The rest glanced around in our direction, and Mrs. Leyland laughed mischievously. "If any of you are really interested, my friend here, who came in so quietly, would, I dare say, answer your questions. Let me present you, Rancher Ormesby."
I bowed as, endeavoring to remember the names that followed, I moved towards the chair beside her when she beckoned. It lay full in the light, and I noticed blank surprise in the faces turned towards me. Beatrice Haldane dropped the album, and for some reason the clear rose color surged upwards from her sister's neck. I stooped to recover the book, which lay open, and then stared at it with astonishment and indignation, for the face of the man standing beside a weary team, waist-deep in the tall grass of a slough, was unmistakably my own. I had forgotten the click of the camera shutter that hot morning.
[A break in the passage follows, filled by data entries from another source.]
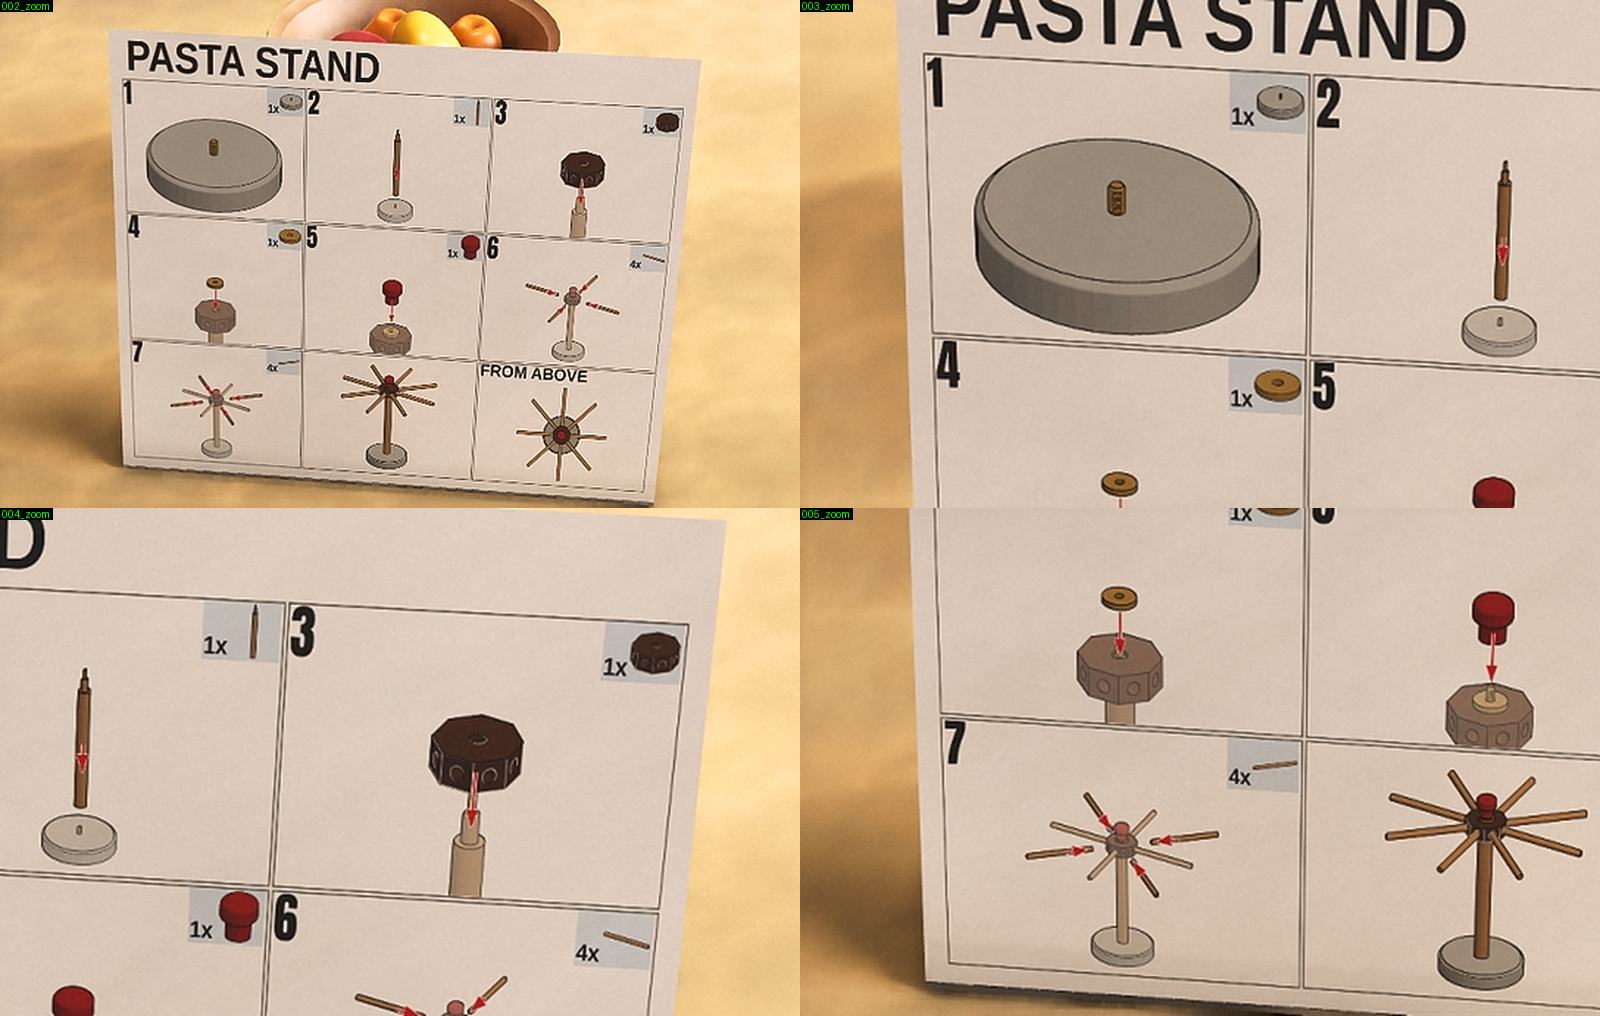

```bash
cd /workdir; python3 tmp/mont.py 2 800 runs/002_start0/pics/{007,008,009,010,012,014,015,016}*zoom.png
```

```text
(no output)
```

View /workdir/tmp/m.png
"It was hardly fair of my hostess not to warn me, and this print was published without my knowledge or consent," I said. "Still, it shows how we earn a living in my country, and I can really tell you little more. We resemble most other people in that we chiefly exert ourselves under pressure of necessity—and one would prefer to forget that fact during a brief holiday."
The listeners either smiled or nodded good-humoredly and it was Lucille Haldane who held out her hand to me, while her elder sister returned my salutation with a civility which was distinct from cordiality. How Mrs. Leyland changed the situation I do not remember, nor how, when some of the party were inspecting fire-flies in the grasses by the lake, I found myself beside Beatrice Haldane at the end of the veranda. I had schooled myself in preparation for a possible meeting, but she looked so beautiful with the moonlight on her that I spoke rashly.
"We parted good friends—but no one could have hoped you felt the slightest pleasure at the present meeting."
"Frankness is sometimes irksome to both speaker and listener," said the girl, turning her dark eyes upon me steadily. "Can you not be satisfied with the possibility of your being mistaken?"
"No," I answered doggedly, and she smiled. "Then suppose one admitted you had surmised correctly?"
"I should ask the cause," and Beatrice Haldane, saying nothing, looked a warning, which, being filled with an insane bitterness, I would not take. "It would hurt me to conclude that those you honored with your friendship on the prairie would be less welcome here."
She raised her head a little with the Haldane's pride, which, though never paraded, was unmistakable. "You should have learned to know us better. Neither your prosperity nor the reverse would have made any difference."
"Then is there no explanation?" I asked, forgetting everything under the strain of the moment; and it was evident that Beatrice Haldane shared her sister's courage, for, though there was a darker spot in the center of her cheek she answered steadily: "There is. We are disappointed in you, Rancher Ormesby."